Incidentally, there are a couple of Magical Girl Lyrical Nanoha references. Ep.7 claims that "Now is the perfect time for our special attack: Lyrical Radical Genocide!" Yup, that's our Nanoha. There's also a two-chapter crossover manga, called 'Lyrical Nanoha x Prisma Illya' or simply 'Nanoha x Fate'.
The lesbian gags are a scream, by the way. Theoretically the show's pushing its luck to be going there with ten-year-olds, but it gets away with it by being so funny that you don't care. Ilya and Miyu get close. Very close. Ilya appears to have an industrial-strength maid fetish, although you may or may not think that's a sufficient explanation for stripping and leaping on top of someone. Meanwhile Miyu in ep.10 is so forward and girlfriend-like that even their schoolfriends comment on it. The funniest thing about all this, though, isn't Miyu and Ilya in themselves, but other characters' reactions, e.g. the misplaced supportiveness of Ruby and Sapphire. "I'm glad to see their relationship deepening."

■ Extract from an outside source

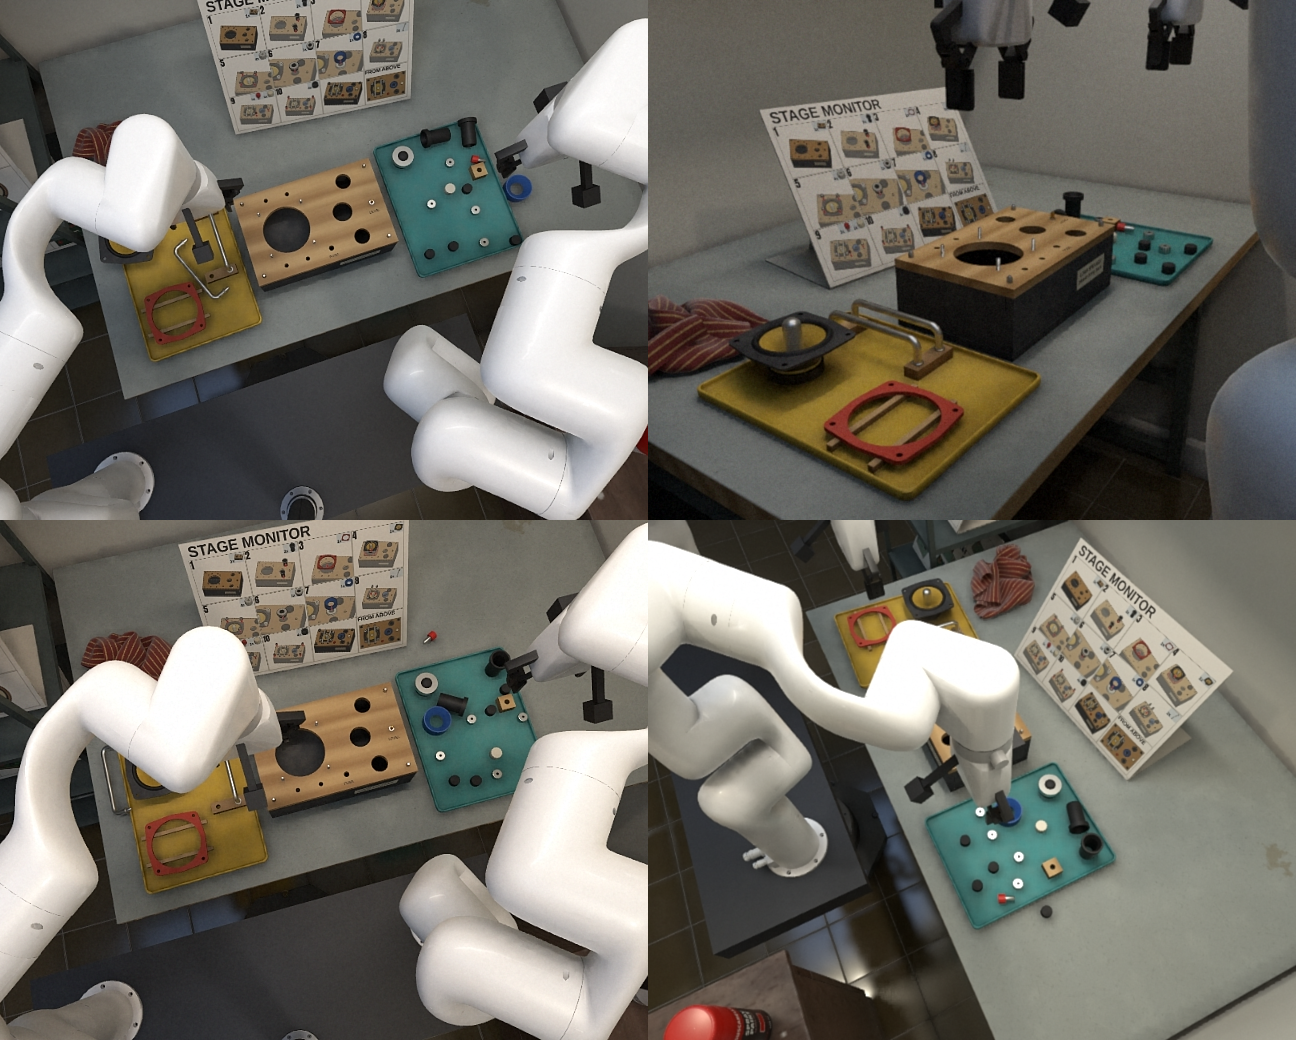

I love it. Is it my favourite magical girl show? On reflection... no, but I had to think about it. No one might ever trump Usagi in the 1990s anime version of Sailor Moon, while of course there's the argument that Cutey Honey is a prototype of the genre. However I personally prefer this to, say, both Nanoha (despite that franchise's historical importance) and the PreCure franchise (despite that franchise's massive and long-running success). It works emotionally, dramatically and comedically. It's truthful to character, it has heavyweight enemies and it's telling its story properly. Ep.8 hurts. Sella and Tatsuko will be making you laugh at the same time, but the pain remains. Ep.9 will make you scared about Miyu's mental and emotional health. Unlike the deconstructive magical girl shows, though, this is also a fun, happy experience. Or, more precisely, it's a riot.